One thing I should mention is that physician salaries have actually increased in the past 10 years, while dentistry salaries are on the decline and will probably continue to decline.
One of my classmates owns his own dental practice. If he takes a day off, he loses about $800 a day just to keep the office open and his employees paid. He has to pay $1800.00 a month for health insurance for him and his wife. These things all add up. Plus, dealing with all the headaches of being an owner including employees, taxes, regulations, landlords, disgruntled patients labs, suppliers, marketing/accounting, etc.
Though I would say that physicians generally have more stressful day-to-day jobs and generally deal with more stressful clinical situations and much higher likelihood of getting sued. Though I bet being a dermatologist is sweet (salaries in the 300-400,000s, benefits, regular working hours, etc)
If you plan to work for someone, then yes, medicine is probably a better path. If you plan to own, dentistry is better. It's the path of less resistance and more gain.
Of course there will be expenses even if you're not open and 800 dollars in fixed and variable expenses is not too bad when comparing to how much you are making when you are there. 10,15, or even 20k+ days produced per dentist completely overrule that 800 (or 1800 to health insurance) dollars that were lost that day and compensated by your daily production on other days. I would be more concerned about potential lost production for the day missed, rather than the expenses incurred. Being an owner is more fun than being a slave to someone else but most of what you mentioned are found with any business. Even as an employee, you'll have problems with other employees, regulations depends on the state you are licensed (regardless of employee or owner), interaction with landlords are typically kept at a minimum, disgruntled patients is with any medical/dental profession, suppliers (inventory management is not difficult unless your suppliers are fly-by-night operations, you shouldn't have problems keeping in stock), accounting (quickbooks/bookkeepers/accountants), marketing (just be personable with mass marketing), etc...All of what you mentioned are "headaches" are relatively simple and not real headaches. I hope what I'm saying makes some sense.

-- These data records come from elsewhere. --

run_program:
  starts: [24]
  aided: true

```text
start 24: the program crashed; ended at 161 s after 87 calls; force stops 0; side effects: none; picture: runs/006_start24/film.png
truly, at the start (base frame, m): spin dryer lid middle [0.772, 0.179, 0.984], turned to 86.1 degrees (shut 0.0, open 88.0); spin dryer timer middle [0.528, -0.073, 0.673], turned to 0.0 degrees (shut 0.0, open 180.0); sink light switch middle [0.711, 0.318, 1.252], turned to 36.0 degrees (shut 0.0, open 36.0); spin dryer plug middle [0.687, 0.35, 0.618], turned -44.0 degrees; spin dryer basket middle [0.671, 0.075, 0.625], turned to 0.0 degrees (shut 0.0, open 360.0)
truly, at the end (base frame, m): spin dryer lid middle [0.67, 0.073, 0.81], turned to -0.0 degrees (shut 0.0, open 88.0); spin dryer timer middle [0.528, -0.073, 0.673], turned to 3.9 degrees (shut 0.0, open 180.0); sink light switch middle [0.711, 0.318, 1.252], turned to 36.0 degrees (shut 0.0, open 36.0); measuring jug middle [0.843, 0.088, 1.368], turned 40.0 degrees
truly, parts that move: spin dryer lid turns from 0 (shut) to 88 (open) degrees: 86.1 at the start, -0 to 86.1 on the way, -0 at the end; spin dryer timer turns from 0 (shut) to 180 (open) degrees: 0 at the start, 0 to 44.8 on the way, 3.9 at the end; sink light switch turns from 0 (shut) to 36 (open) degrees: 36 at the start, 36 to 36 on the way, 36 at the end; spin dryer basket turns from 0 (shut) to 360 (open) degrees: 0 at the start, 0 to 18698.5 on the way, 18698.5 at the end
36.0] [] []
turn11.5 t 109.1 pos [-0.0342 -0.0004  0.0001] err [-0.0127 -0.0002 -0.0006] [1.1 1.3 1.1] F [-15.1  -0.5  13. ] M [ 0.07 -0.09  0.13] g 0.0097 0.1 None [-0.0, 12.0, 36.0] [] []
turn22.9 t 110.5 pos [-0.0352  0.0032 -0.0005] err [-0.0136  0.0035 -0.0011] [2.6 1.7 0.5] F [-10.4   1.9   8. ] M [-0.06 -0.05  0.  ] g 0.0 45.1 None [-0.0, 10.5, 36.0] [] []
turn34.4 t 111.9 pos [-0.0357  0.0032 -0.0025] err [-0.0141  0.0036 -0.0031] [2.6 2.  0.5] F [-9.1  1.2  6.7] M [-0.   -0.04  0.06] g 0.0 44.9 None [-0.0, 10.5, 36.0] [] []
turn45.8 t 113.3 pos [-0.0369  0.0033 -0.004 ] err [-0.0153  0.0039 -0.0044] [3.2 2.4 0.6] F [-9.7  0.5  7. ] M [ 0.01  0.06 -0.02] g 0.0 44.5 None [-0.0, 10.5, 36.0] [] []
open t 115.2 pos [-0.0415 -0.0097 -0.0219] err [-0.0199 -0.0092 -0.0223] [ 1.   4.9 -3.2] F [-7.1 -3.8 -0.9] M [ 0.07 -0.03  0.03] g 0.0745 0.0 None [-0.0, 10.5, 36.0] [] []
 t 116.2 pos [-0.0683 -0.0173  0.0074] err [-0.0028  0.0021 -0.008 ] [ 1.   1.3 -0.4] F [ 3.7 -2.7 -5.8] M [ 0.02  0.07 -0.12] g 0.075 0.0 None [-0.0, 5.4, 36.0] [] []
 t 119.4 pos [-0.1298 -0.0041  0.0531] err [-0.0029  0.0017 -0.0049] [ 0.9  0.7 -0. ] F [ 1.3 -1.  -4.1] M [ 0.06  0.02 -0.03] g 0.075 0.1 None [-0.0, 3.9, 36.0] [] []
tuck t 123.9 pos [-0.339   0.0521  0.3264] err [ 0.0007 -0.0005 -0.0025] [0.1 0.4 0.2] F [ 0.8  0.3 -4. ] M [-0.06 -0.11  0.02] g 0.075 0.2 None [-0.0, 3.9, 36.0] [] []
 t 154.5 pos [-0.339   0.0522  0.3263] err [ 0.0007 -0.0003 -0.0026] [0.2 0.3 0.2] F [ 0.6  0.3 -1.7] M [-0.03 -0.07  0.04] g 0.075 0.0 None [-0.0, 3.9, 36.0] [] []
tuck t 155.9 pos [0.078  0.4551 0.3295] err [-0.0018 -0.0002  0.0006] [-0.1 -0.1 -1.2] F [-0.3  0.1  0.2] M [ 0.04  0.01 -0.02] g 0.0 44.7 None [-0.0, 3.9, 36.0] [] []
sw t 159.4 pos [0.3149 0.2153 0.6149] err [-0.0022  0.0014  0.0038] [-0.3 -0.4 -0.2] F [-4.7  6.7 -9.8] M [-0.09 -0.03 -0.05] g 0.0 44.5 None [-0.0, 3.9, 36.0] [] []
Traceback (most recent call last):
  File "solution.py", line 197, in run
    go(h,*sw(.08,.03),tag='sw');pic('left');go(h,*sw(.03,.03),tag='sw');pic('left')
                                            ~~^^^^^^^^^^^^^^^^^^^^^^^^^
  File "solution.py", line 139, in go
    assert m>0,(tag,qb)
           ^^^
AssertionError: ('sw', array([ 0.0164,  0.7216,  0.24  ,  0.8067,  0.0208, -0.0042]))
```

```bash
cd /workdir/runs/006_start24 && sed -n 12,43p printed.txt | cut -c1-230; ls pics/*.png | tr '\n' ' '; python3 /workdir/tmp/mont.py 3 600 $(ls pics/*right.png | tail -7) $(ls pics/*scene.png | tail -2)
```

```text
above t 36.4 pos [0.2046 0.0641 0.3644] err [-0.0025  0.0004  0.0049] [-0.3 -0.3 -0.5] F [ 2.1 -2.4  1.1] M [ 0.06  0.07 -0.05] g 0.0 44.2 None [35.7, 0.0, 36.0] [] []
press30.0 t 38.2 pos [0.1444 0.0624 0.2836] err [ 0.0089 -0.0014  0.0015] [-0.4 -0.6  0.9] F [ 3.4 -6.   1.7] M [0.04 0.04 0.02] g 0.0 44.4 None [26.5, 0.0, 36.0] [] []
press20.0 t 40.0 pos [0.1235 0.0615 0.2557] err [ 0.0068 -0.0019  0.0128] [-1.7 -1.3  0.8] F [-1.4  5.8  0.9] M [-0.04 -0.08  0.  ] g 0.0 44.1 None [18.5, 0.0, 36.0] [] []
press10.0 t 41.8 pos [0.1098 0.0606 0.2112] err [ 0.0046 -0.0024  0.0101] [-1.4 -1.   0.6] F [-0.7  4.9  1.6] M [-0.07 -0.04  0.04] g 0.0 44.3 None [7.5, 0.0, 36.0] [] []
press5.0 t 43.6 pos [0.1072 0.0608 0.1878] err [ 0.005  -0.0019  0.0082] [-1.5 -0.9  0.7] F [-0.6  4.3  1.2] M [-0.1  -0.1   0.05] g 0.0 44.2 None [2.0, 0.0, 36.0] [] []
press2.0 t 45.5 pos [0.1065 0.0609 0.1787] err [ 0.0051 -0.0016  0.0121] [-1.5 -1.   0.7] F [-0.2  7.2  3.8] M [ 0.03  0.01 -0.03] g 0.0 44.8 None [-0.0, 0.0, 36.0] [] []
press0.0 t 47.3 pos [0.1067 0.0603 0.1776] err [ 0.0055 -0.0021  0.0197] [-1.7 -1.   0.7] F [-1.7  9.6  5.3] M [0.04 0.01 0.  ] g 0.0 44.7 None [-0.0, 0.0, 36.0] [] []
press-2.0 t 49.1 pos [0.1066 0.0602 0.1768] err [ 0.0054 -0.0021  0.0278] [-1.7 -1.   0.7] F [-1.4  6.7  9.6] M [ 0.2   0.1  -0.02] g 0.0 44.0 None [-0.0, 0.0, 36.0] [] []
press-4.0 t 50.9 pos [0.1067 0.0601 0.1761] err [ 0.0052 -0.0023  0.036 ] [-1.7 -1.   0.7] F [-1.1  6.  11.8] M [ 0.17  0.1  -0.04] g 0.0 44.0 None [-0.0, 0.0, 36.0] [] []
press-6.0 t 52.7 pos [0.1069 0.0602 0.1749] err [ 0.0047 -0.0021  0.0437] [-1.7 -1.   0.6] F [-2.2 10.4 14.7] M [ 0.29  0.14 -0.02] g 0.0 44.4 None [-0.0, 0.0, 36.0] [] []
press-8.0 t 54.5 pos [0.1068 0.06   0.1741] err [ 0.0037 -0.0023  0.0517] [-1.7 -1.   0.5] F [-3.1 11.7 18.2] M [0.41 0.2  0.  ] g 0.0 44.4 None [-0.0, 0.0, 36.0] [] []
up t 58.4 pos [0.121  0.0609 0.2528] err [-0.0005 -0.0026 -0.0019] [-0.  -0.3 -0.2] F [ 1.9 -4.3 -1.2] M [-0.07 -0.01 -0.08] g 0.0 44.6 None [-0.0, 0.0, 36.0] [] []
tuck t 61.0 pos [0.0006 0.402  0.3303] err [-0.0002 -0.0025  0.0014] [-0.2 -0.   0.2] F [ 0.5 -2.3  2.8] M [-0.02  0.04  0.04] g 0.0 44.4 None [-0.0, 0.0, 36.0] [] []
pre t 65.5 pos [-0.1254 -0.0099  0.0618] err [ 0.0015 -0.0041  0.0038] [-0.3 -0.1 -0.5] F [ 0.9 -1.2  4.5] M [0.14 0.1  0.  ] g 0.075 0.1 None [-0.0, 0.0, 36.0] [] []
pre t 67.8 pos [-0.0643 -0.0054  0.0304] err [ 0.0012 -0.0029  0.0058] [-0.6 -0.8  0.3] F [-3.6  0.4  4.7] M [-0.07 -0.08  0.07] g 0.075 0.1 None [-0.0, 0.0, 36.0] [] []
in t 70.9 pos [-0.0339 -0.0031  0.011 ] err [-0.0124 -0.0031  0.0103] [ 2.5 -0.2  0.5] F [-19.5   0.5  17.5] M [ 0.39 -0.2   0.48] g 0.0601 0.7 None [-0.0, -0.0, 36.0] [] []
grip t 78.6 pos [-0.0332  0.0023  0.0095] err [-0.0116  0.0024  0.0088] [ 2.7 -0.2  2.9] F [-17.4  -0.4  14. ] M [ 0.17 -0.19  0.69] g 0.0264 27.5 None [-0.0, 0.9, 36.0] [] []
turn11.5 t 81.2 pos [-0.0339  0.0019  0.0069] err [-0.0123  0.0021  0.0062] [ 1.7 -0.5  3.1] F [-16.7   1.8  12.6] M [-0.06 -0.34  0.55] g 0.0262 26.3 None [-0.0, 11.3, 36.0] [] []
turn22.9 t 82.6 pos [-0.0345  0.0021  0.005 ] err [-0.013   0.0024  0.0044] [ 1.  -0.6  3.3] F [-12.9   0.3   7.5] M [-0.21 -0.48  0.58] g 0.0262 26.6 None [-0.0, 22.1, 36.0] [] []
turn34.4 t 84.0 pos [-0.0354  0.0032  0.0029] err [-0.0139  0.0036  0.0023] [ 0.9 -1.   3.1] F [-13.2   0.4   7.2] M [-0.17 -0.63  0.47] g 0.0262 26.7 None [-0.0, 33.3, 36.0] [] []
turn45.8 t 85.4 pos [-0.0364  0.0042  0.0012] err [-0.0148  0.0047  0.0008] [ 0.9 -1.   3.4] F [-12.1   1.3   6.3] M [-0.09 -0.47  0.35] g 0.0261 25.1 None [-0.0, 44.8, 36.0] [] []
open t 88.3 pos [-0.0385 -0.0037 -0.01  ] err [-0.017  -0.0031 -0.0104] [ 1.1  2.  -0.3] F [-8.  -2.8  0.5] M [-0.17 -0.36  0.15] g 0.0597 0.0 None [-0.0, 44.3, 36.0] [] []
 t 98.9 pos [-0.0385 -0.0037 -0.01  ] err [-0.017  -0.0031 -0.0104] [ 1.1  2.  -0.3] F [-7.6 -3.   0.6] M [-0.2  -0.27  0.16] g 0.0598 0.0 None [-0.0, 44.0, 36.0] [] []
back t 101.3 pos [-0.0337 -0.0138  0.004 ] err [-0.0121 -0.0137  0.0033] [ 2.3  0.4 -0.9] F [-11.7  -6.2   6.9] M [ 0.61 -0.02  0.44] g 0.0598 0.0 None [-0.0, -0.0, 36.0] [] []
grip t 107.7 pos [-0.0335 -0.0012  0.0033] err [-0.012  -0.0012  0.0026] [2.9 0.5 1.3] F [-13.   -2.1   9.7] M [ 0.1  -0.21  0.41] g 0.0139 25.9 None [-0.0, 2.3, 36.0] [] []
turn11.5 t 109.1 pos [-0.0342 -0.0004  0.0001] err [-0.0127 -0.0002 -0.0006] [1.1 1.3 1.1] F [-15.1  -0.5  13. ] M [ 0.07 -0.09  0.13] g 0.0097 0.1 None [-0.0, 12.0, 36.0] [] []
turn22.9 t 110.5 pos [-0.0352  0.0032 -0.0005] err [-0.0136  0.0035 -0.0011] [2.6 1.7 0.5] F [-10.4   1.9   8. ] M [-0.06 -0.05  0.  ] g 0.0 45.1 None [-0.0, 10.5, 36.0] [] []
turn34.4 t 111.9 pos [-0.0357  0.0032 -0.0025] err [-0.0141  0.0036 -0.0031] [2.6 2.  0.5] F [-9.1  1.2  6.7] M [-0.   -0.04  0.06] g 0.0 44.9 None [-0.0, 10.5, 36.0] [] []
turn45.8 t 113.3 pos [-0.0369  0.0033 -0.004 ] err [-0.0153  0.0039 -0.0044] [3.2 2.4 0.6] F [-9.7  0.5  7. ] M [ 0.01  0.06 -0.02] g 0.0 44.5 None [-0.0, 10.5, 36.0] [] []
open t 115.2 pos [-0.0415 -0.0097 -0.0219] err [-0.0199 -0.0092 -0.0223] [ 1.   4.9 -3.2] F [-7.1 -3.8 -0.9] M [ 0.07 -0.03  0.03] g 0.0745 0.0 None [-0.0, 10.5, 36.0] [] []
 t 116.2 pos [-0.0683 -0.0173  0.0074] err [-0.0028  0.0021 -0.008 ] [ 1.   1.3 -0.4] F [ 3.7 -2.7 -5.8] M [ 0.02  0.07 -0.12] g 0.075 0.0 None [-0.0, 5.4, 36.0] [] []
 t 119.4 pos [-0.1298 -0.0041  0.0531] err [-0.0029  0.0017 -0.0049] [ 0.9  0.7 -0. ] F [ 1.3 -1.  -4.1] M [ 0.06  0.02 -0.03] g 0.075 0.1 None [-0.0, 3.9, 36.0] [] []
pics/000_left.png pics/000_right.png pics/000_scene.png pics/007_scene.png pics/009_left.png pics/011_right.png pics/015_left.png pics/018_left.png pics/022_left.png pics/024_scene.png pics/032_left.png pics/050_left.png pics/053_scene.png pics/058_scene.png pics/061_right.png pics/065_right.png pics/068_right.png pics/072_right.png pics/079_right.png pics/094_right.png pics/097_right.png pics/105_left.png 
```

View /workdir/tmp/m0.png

Why don't I want to be a physician? More work and more liability. The points below should articulate why:
- You have to work a lot harder in undergrad, take a lot more difficult entrance exam (MCAT), and do all sorts of annoying activities even if you don't really care about them just to appear well rounded. Not so much in dentistry. 3.0+gpa with prereqs? More than sufficient to be considered for admission in a dental program.
- Medical school board exams are probably way harder than dental board exams. You have to study really hard and suck up to everyone to get into a lifestyle residency such as dermatology. That entails working a lot harder than if you were going a GP route and doing more of what you did in undergrad to stand out.

- Way longer training. 4 years is already long enough, imagine piling on more years.
- If you don't get into the lifestyle residency of your choice, you have to work a lot more hours at the worst times of the day for the rest of your career. Same with dentistry though, if you're gunning for a residency of your choice, and you don't get in, you'll probably hate your life if you hate being a GP.
- Liability. The chance of you killing someone is really low, sedation is probably the highest chance of killing someone outright... and I don't sedate patients.
These are my reasons as to why I prefer dentistry over medicine. I'm not going to say medical doctors are worse than dentists. In fact, I believe we should respect them more because of what they go through and what they sacrificed to help their fellow man, because for me, it makes no logical sense since it requires more effort for the same or marginally more gain. As someone mentioned in a previous thread, there's someone who has to do neurosurgery/oral surgery... just not me.